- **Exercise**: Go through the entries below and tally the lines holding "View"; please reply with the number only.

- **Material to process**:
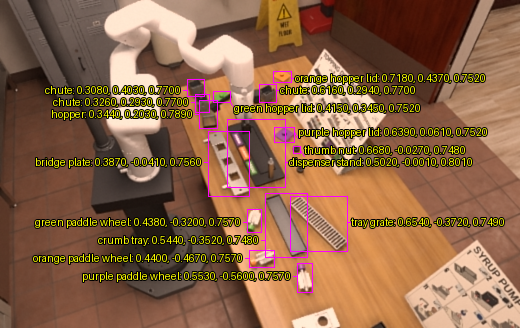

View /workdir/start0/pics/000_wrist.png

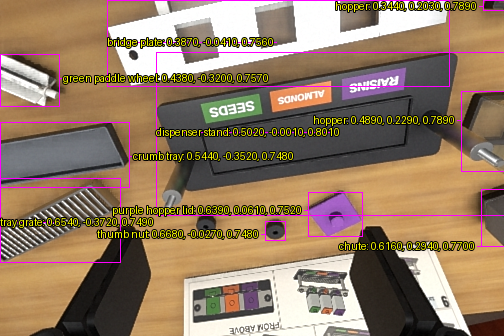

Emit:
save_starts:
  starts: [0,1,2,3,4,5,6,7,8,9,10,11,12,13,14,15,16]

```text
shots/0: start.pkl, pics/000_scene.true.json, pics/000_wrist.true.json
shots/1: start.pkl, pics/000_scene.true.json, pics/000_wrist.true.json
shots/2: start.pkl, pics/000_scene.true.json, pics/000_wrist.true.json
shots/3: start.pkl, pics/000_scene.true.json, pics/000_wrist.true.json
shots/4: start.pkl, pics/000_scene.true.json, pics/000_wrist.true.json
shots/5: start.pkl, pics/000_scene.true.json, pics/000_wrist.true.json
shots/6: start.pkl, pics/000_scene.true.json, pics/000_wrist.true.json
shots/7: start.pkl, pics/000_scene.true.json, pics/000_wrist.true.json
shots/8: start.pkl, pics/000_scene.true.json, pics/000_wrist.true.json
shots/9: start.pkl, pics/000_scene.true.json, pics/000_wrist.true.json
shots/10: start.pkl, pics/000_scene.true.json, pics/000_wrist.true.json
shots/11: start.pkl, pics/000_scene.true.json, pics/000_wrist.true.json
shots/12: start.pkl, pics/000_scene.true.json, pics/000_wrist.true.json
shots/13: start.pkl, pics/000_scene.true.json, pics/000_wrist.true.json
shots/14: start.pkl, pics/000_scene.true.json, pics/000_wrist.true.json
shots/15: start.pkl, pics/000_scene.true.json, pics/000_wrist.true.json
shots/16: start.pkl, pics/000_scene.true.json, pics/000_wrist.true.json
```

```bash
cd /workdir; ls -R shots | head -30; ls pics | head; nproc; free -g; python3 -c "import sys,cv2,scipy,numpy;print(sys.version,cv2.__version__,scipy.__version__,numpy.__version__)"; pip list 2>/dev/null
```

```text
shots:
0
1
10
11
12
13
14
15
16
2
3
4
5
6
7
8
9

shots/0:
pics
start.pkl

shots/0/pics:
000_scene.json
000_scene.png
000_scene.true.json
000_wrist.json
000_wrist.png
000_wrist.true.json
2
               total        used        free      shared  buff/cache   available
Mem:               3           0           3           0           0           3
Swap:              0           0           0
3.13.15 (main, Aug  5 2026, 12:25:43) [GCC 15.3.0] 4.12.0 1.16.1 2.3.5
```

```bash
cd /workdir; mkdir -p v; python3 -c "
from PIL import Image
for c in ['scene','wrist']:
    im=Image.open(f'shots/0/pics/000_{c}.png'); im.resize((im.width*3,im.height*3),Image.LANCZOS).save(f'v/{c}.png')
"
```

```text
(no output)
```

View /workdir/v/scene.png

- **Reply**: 2